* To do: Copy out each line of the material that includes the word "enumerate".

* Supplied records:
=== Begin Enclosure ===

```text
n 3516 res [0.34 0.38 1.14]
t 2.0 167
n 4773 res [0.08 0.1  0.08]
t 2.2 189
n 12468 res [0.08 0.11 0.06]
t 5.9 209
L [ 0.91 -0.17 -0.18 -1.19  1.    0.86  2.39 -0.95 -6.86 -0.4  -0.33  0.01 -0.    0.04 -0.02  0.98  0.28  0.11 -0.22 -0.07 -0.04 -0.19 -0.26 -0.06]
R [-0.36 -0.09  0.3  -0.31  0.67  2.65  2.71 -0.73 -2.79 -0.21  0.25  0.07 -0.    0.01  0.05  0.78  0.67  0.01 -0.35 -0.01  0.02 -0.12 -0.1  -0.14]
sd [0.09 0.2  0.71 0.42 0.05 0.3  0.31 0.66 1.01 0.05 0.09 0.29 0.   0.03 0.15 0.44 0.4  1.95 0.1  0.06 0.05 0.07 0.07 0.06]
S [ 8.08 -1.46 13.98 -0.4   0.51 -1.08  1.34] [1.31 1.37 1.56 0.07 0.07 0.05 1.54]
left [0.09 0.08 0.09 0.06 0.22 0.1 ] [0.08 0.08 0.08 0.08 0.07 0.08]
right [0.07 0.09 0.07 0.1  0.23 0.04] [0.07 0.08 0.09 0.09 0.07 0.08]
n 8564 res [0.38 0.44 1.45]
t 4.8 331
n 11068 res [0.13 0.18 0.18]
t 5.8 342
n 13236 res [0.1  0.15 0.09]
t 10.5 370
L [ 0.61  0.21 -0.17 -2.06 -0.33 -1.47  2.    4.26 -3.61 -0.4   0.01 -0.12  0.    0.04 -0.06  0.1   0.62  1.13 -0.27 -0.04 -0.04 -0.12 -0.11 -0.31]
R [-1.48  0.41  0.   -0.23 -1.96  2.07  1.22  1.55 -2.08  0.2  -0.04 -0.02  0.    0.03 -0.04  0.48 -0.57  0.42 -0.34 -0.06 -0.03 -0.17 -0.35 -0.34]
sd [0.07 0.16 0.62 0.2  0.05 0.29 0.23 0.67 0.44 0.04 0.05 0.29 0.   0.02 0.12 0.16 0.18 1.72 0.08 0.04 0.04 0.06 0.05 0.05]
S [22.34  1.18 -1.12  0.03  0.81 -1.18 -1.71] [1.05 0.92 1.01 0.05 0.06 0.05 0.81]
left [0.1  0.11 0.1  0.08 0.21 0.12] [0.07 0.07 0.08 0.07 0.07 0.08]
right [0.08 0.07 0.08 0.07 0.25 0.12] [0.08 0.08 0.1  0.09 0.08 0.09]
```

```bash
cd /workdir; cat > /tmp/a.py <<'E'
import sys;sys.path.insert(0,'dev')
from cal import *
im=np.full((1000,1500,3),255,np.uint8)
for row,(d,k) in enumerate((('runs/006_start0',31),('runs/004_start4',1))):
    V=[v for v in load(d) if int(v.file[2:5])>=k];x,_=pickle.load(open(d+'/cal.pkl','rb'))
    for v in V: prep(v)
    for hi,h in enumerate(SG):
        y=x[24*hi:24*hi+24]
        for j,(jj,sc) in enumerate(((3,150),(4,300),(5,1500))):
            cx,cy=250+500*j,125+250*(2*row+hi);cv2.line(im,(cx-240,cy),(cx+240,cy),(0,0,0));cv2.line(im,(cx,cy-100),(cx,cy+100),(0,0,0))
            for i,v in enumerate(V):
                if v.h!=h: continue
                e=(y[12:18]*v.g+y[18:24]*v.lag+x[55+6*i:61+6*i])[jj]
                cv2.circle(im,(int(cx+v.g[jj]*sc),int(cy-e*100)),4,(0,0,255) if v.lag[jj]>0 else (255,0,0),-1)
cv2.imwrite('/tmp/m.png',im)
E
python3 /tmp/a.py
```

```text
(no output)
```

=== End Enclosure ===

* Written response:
for row,(d,k) in enumerate((('runs/006_start0',31),('runs/004_start4',1))):
    for hi,h in enumerate(SG):
        for j,(jj,sc) in enumerate(((3,150),(4,300),(5,1500))):
            for i,v in enumerate(V):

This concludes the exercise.